Bryer and McLeod’s last known whereabouts were about a week ago.
“Everything is possible at this stage,” RCMP Assistant Commissioner Jane MacLatchy told reporters the week prior, noting it's possible they may have had assistance leaving the area and that they could also be dead.
“The north part of the province is a very unforgiving place,” MacLatchy said. “We are keeping all possibilities in mind as we go forward.”
Wednesday, Aug. 7
Authorities in Canada announced Bryer and McLeod’s bodies had been found.
“The search is over,” RCMP Manitoba tweeted.
Officers discovered the remains at 10 a.m. local time near the shoreline of the Nelson River, about 5 miles from a burned vehicle they are believed to have used in their attempts to evade capture.
Police said on Twitter Wednesday a discovery made Friday was instrumental in locating of McLeod and Bryer's bodies.
“Our officers knew we needed just one piece of evidence to move the search forward & on Friday, August 2nd, the items found on the shoreline of the Nelson River & directly linked to the suspects, enables officers to narrow down the search,” RCMP wrote on Twitter.
“Specialized RCMP teams begin searching nearby high-probability areas, leading officers to the discovery of the two male bodies, in the dense brush, within 1 km [or a little over half a mile] from where the items were found,” they continued.
Residents in Gillam and surrounding areas, including the Fox Lake Cree Nation, Ilford War Lake First Nation and York Landing, had been on high alert in case they spotted an unknown vehicle or persons, vigilance which RCMP Manitoba acknowledged Wednesday.
"Your lives have been disrupted, many of you lived with uncertainty and fear, but throughout, you were resilient and helped our officers get the job done," RCMP tweeted. "It was a search that could only be successful if we had strong public engagement and support."
Monday, Aug. 12
Police revealed that McLeod and Bryer died by suicide by gunfire.

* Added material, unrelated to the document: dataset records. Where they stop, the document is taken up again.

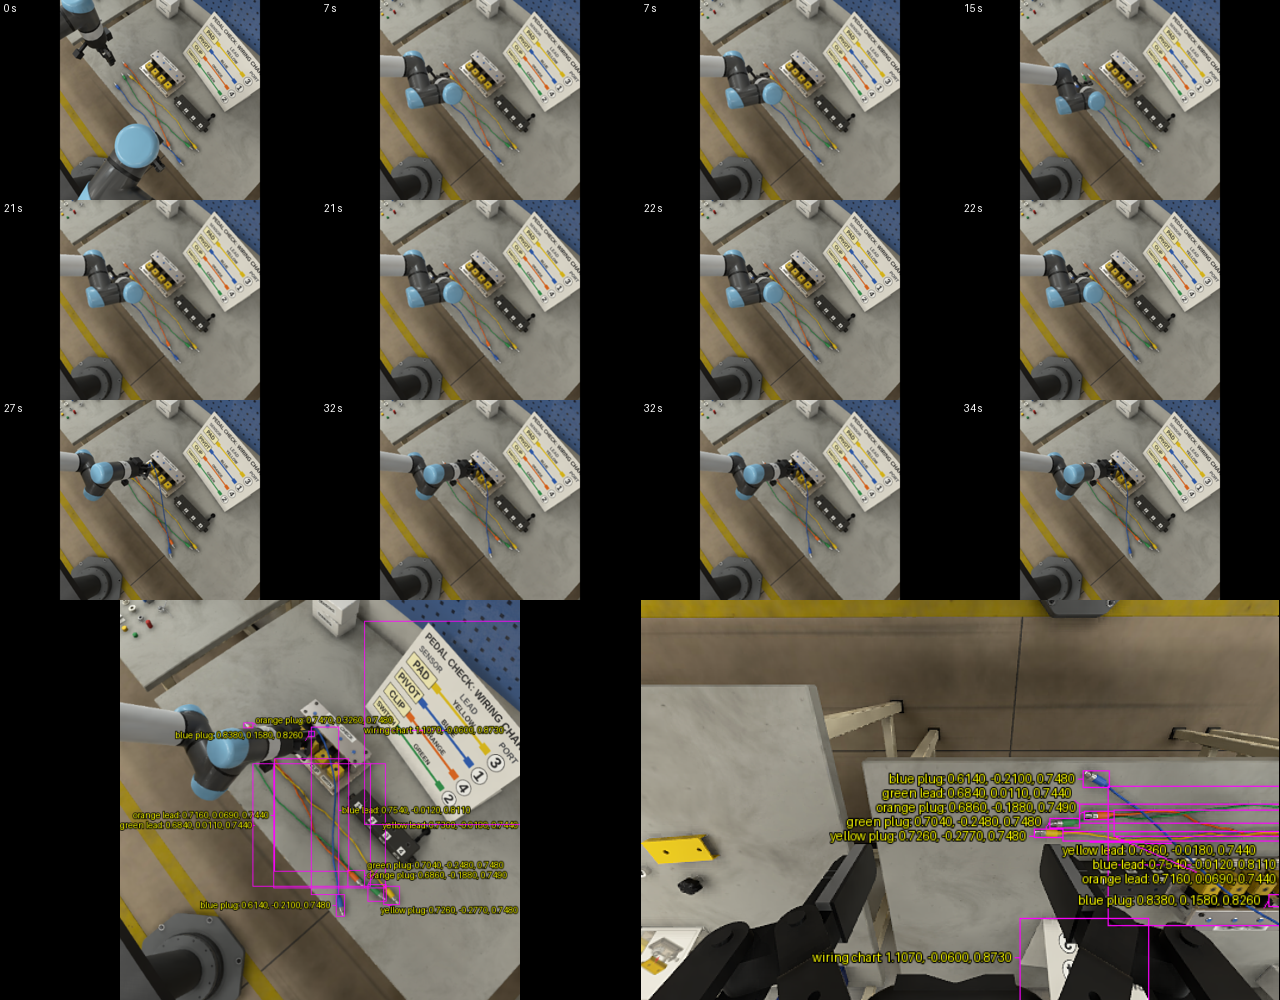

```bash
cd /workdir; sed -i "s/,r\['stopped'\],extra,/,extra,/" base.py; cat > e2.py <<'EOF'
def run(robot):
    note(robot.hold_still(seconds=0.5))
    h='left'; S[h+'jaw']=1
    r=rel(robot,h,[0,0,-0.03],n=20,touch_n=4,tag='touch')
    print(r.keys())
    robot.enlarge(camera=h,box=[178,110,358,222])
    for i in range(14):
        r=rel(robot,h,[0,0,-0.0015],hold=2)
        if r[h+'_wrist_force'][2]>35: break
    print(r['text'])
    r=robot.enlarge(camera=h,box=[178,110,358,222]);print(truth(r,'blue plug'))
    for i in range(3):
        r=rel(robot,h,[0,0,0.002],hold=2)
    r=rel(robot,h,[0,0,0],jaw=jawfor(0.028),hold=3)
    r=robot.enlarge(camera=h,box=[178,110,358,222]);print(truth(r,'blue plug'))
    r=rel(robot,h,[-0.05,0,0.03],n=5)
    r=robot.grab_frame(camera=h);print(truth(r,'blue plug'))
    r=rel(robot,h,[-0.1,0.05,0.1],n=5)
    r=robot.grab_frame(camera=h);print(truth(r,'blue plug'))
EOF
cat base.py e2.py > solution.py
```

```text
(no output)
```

The Manitoba Medical Examiner also confirmed the identities of the remains.
Police said the teens had been dead "for a number of days" before their bodies were discovered. However, police said, an exact time and date of their deaths was not clear.
Tuesday, Aug. 20
The teen fugitives may have shared their motives in a video on one of their mobile phones, according to a report.
McLeod and Bryer left a “last will and testament” video message before taking their own lives, a family member of one of the suspects told the Toronto Star.
The two teenagers reportedly said goodbye and gave instructions on what to do with their remains in the approximately 30 seconds of footage investigators shared with loved ones by the Royal Canadian Mounted Police.
The RCMP were believed to be in possession of the full video recording, which was longer than what was shared with the suspects’ relatives. The video could be the key to explaining what led the teens to brutally murder Deese, Fowler and Dyck.